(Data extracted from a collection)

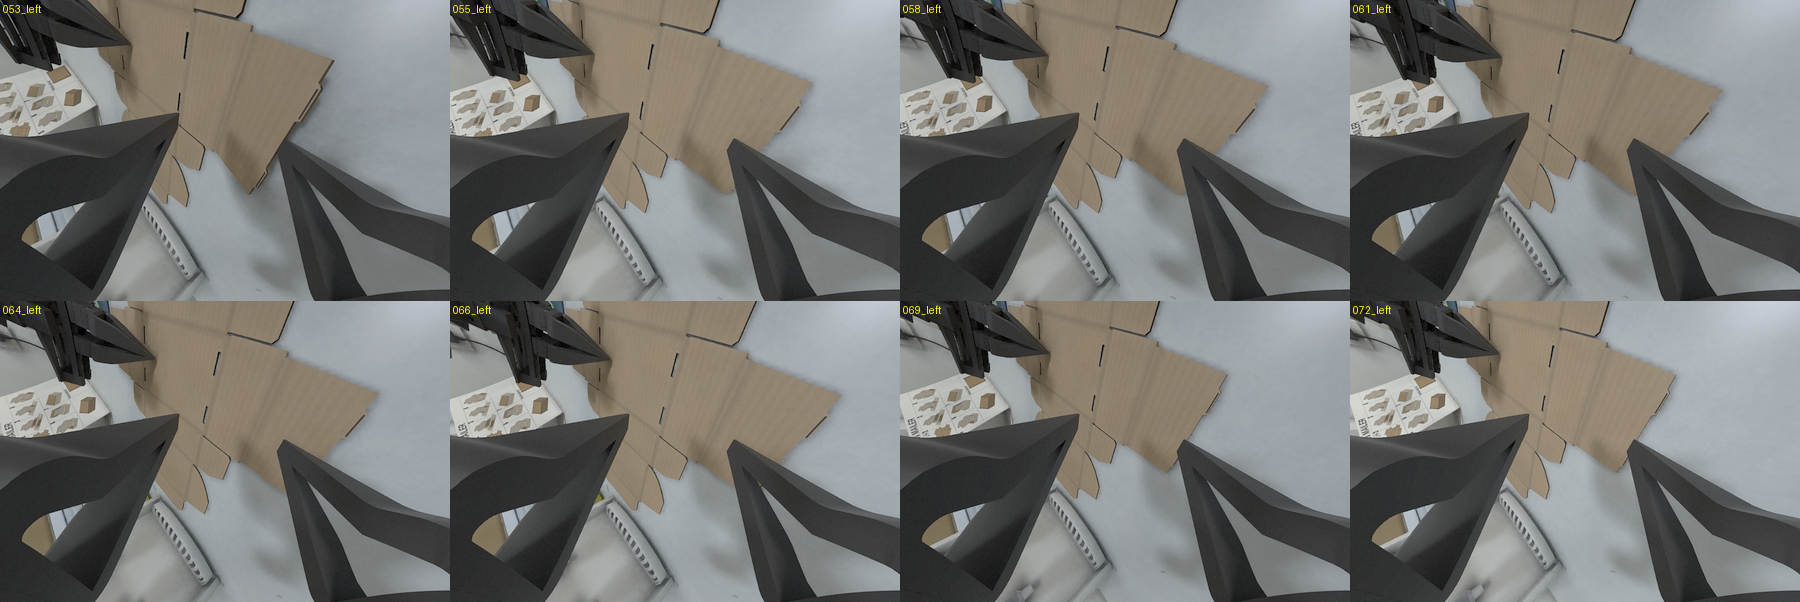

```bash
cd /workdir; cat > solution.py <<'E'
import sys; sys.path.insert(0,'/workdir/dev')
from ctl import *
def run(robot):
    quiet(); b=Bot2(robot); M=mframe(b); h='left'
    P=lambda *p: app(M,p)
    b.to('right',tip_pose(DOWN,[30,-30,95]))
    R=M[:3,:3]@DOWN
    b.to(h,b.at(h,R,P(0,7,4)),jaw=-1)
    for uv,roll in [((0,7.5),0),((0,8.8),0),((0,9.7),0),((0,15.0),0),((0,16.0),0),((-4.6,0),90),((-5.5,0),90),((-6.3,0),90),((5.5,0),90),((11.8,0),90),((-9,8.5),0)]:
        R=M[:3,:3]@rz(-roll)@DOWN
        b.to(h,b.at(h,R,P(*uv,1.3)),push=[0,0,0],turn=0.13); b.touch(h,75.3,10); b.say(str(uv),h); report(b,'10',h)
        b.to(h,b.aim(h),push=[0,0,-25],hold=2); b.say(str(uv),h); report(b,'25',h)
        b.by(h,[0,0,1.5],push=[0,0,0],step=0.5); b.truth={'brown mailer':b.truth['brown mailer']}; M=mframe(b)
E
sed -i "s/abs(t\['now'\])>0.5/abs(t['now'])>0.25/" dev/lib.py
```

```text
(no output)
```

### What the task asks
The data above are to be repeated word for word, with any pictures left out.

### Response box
```bash
cd /workdir; cat > solution.py <<'E'
import sys; sys.path.insert(0,'/workdir/dev')
from ctl import *
def run(robot):
    quiet(); b=Bot2(robot); M=mframe(b); h='left'
    P=lambda *p: app(M,p)
    b.to('right',tip_pose(DOWN,[30,-30,95]))
    R=M[:3,:3]@DOWN
    b.to(h,b.at(h,R,P(0,7,4)),jaw=-1)
    for uv,roll in [((0,7.5),0),((0,8.8),0),((0,9.7),0),((0,15.0),0),((0,16.0),0),((-4.6,0),90),((-5.5,0),90),((-6.3,0),90),((5.5,0),90),((11.8,0),90),((-9,8.5),0)]:
        R=M[:3,:3]@rz(-roll)@DOWN
        b.to(h,b.at(h,R,P(*uv,1.3)),push=[0,0,0],turn=0.13); b.touch(h,75.3,10); b.say(str(uv),h); report(b,'10',h)
        b.to(h,b.aim(h),push=[0,0,-25],hold=2); b.say(str(uv),h); report(b,'25',h)
        b.by(h,[0,0,1.5],push=[0,0,0],step=0.5); b.truth={'brown mailer':b.truth['brown mailer']}; M=mframe(b)
E
sed -i "s/abs(t\['now'\])>0.5/abs(t['now'])>0.25/" dev/lib.py
```

```text
(no output)
```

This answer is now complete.